The Competitive Trading Act encourages businesses by strengthening competition.
Anti-competitive practices are not allowed and neither is abuse of a dominant position. Mergers, takeovers, certain types of venture, etc. with a combined turnover above a specific threshold are concerned in this regard.
The Dutch Competition Act prohibits cartels. A cartel is an agreement between businesses that impairs, limits or rigs competition. Within a cartel, competitors agree on e.g. price, market distribution, or the boycotting of certain suppliers or clients.
Arrangements between suppliers and clients, e.g. fixing the retail price for the consumer, rank as cartel agreements.
Abuse of dominant position
The Competition Act forbids businesses from abusing a dominant position. A business can be said to have attained a dominant position if it can act independently of competitors and clients. Abuse includes:
- offering products at below cost price in order to ward off newcomers;
- tie-in sales: selling entirely disparate products as part of a package;
- charging excessive prices for products.
The Dutch Consumer Authority promotes fair trade between businesses and consumers, taking the economic interest of consumers as its starting point. A consumer aggrieved about an unfair trading practice can report it to the consumer rights body, ConsuWijzer.

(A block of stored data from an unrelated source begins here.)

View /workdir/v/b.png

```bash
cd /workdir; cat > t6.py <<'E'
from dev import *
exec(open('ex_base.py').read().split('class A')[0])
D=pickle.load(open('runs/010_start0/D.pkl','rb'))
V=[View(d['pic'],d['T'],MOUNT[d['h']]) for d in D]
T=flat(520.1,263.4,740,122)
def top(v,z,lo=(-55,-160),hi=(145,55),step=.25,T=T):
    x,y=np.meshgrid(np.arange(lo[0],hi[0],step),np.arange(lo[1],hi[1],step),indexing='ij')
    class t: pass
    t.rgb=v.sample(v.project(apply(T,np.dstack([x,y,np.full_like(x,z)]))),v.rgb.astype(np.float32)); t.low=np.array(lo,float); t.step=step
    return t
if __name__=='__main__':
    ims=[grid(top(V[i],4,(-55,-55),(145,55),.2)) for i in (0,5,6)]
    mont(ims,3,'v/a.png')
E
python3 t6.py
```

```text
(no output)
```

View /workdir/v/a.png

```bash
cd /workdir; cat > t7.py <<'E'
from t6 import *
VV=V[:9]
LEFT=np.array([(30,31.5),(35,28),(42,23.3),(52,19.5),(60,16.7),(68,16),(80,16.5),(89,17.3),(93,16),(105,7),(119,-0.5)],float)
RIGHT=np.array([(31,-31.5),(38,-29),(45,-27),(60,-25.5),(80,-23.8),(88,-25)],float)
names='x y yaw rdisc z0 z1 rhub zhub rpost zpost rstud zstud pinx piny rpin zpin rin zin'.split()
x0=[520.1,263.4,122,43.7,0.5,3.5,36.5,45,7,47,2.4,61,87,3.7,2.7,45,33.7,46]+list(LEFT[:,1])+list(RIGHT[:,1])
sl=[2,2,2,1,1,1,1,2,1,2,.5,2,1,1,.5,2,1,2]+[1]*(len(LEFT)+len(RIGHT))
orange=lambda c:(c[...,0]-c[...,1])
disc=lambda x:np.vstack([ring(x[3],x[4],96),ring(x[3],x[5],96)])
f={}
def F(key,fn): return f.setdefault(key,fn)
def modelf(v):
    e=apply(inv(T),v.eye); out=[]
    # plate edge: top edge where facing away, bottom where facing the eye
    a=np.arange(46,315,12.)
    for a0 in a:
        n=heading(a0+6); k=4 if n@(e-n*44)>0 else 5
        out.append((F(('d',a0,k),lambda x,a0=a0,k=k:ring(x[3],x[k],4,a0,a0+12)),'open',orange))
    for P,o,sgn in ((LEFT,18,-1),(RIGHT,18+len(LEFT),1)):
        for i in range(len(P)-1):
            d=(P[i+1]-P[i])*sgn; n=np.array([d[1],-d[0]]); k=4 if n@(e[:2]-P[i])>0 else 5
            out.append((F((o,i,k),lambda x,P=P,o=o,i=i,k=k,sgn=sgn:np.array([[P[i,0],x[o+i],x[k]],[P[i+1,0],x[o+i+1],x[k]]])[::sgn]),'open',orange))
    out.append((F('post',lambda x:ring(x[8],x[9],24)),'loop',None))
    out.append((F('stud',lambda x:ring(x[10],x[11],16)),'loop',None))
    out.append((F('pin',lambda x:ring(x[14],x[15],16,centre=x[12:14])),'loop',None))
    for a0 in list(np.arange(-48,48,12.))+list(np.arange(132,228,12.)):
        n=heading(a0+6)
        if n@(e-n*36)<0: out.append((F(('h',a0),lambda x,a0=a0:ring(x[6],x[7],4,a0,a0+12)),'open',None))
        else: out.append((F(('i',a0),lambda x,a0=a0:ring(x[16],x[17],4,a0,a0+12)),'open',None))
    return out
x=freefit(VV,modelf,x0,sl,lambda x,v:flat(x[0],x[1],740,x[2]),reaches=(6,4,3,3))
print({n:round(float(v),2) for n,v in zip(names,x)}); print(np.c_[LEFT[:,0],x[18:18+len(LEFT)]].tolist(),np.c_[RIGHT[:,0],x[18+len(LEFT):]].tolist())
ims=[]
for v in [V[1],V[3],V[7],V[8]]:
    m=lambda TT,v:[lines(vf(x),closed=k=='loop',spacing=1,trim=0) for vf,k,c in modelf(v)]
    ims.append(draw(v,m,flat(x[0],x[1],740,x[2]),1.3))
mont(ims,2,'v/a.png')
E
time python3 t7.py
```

National competition authorities
The Dutch Competition Authority (NMa) is responsible for applying the Competitive Trading Act.
Strict provisions govern company mergers
An entrepreneur wishing to pursue a merger must notify this intention to the Dutch Competition Authority (NMa). This obligation depends on the total turnover of both companies.
Within four weeks, the authority reports back on whether a licence is required for the merger. If no licence is required, the merger can begin. In other cases, a licence application must be submitted.
If a business is suspected of breaching the Competition Act, it can be reported to the Dutch Competition Authority (NMa).